This is clearly Not Good Enough^(tm) so we’re stepping it up a notch.

With help from David Gardner we’ve added Google Talk alerts to our Nagios instance. Now when something goes wrong, as well as getting an email about it, my instant messenger client goes “bong!” and starts flashing. Win!

If you squint at it in the right way, on a good day, Google Talk is pretty much Jabber or XMPP and that appears to be fairly easy to automate.

To do this, you need three things things:

An account for Nagios to send the alerts from
A script which sends the alerts
Some Nagios config to tie it all together

XMPP Account

We created a free gmail.com account for this step. If you prefer, you could use another provider such as jabber.org. I would strongly recommend you don’t re-use any account you use for email or anything. Keep it self contained (and certainly don’t use your UoB gmail account!)

Once you’ve created that account, sign in to it and send an invite to the accounts you want the alerts to be sent to. This establishes a trust relationship between the accounts so the messages get through.

The Script

This is a modified version of a perl script David Gardner helped us out with. It uses the Net::XMPP perl module to send the messages. I prefer to install my perl modules via yum or apt (so that they get updated like everything else) but you can install it from CPAN if you prefer. Whatever floats your boat. On CentOS it’s the perl-Net-XMPP package, and on Debian/Ubuntu it’s libnet-xmpp-perl

#!/usr/bin/perl -T
use strict;
use warnings;
use Net::XMPP;
use Getopt::Std;

my %opts;
getopts('f:p:r:t:m:', \%opts);

my $from = $opts{f} or usage();
my $password = $opts{p} or usage();
my $resource = $opts{r} || "nagios";
my $recipients = $opts{t} or usage();
my $message = $opts{m} or usage();

unless ($from =~ m/(.*)@(.*)/gi) {
  usage();
}
my ($username, $componentname) = ($1,$2);

my $conn = Net::XMPP::Client->new;
my $status = $conn->Connect(
  hostname => 'talk.google.com',
  port => 443,
  componentname => $componentname,
  connectiontype => 'http',
  tls => 0,
  ssl => 1,
);

# Change hostname
my $sid = $conn->{SESSION}->{id};
$conn->{STREAM}->{SIDS}->{$sid}->{hostname} = $componentname;

die "Connection failed: $!" unless defined $status;
my ( $res, $msg ) = $conn->AuthSend(
  username => $username,
  password => $password,
  resource => $resource, # client name
);
die "Auth failed ", defined $msg ? $msg : '', " $!"
unless defined $res and $res eq 'ok';

foreach my $recipient (split(',', $recipients)) {
  $conn->MessageSend(
    to => $recipient,
    resource => $resource,
    subject => 'message via ' . $resource,
    type => 'chat',
    body => $message,
  );
}

sub usage {
print qq{
$0 - Usage

-f "from account" (eg nagios\@myhost.org)
-p password
-r resource (default is "nagios")
-t "to account" (comma separated list or people to send the message to)
-m "message"
};
exit;

The Nagios Config

You need to install the script in a place where Nagios can execute it. Usually the place where your Nagios check plugins are installed is fine – on our systems that’s /usr/lib64/nagios/plugins.
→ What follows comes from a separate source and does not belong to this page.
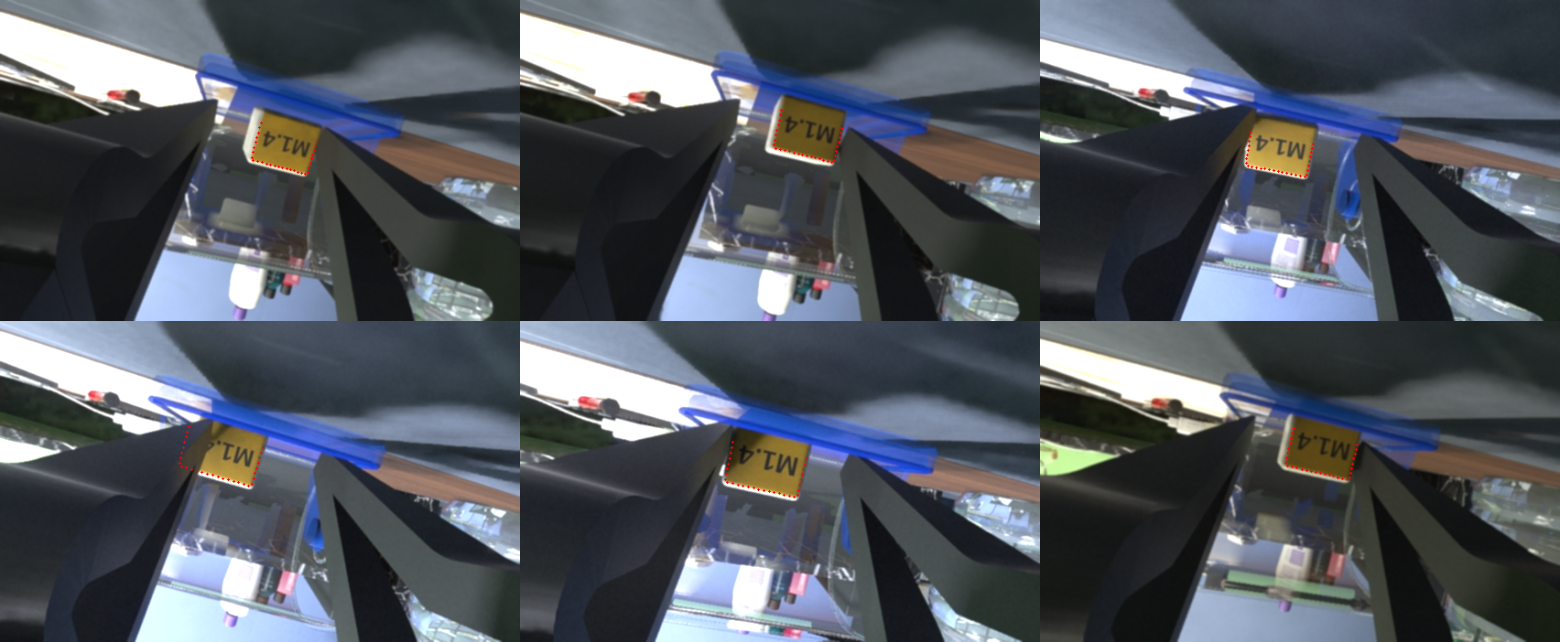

Now we need to make Nagios aware of this plugin by defining a command. In your command.cfg, add two blocks like this (one for service notifications, one for host notifications). Replace <username> with the gmail account you registered, excluding the suffix, and replace <password> with the account password.

define command {
  command_name notify-by-xmpp
  command_line $USER1$/notify_by_xmpp -f <username@gmail.com> -p <password> -t $CONTACTEMAIL$ -m "$NOTIFICATIONTYPE$ $HOSTNAME$ $SERVICEDESC$ $SERVICESTATE$ $SERVICEOUTPUT$ $LONGDATETIME$"
}

define command {
  command_name host-notify-by-xmpp
  command_line $USER1$/notify_by_xmpp -f <username@gmail.com> -p <password> -t $CONTACTEMAIL$ -m "Host $HOSTALIAS$ is $HOSTSTATE$ - Info"
}

This command uses the Nagios user’s registered email address for XMPP as well as email. For this to work you will probably have to use the short (non-aliased) version of the email address, i.e. ab12345@bristol.ac.uk rather than alpha.beta@bristol.ac.uk. Change this in contact.cfg if necessary.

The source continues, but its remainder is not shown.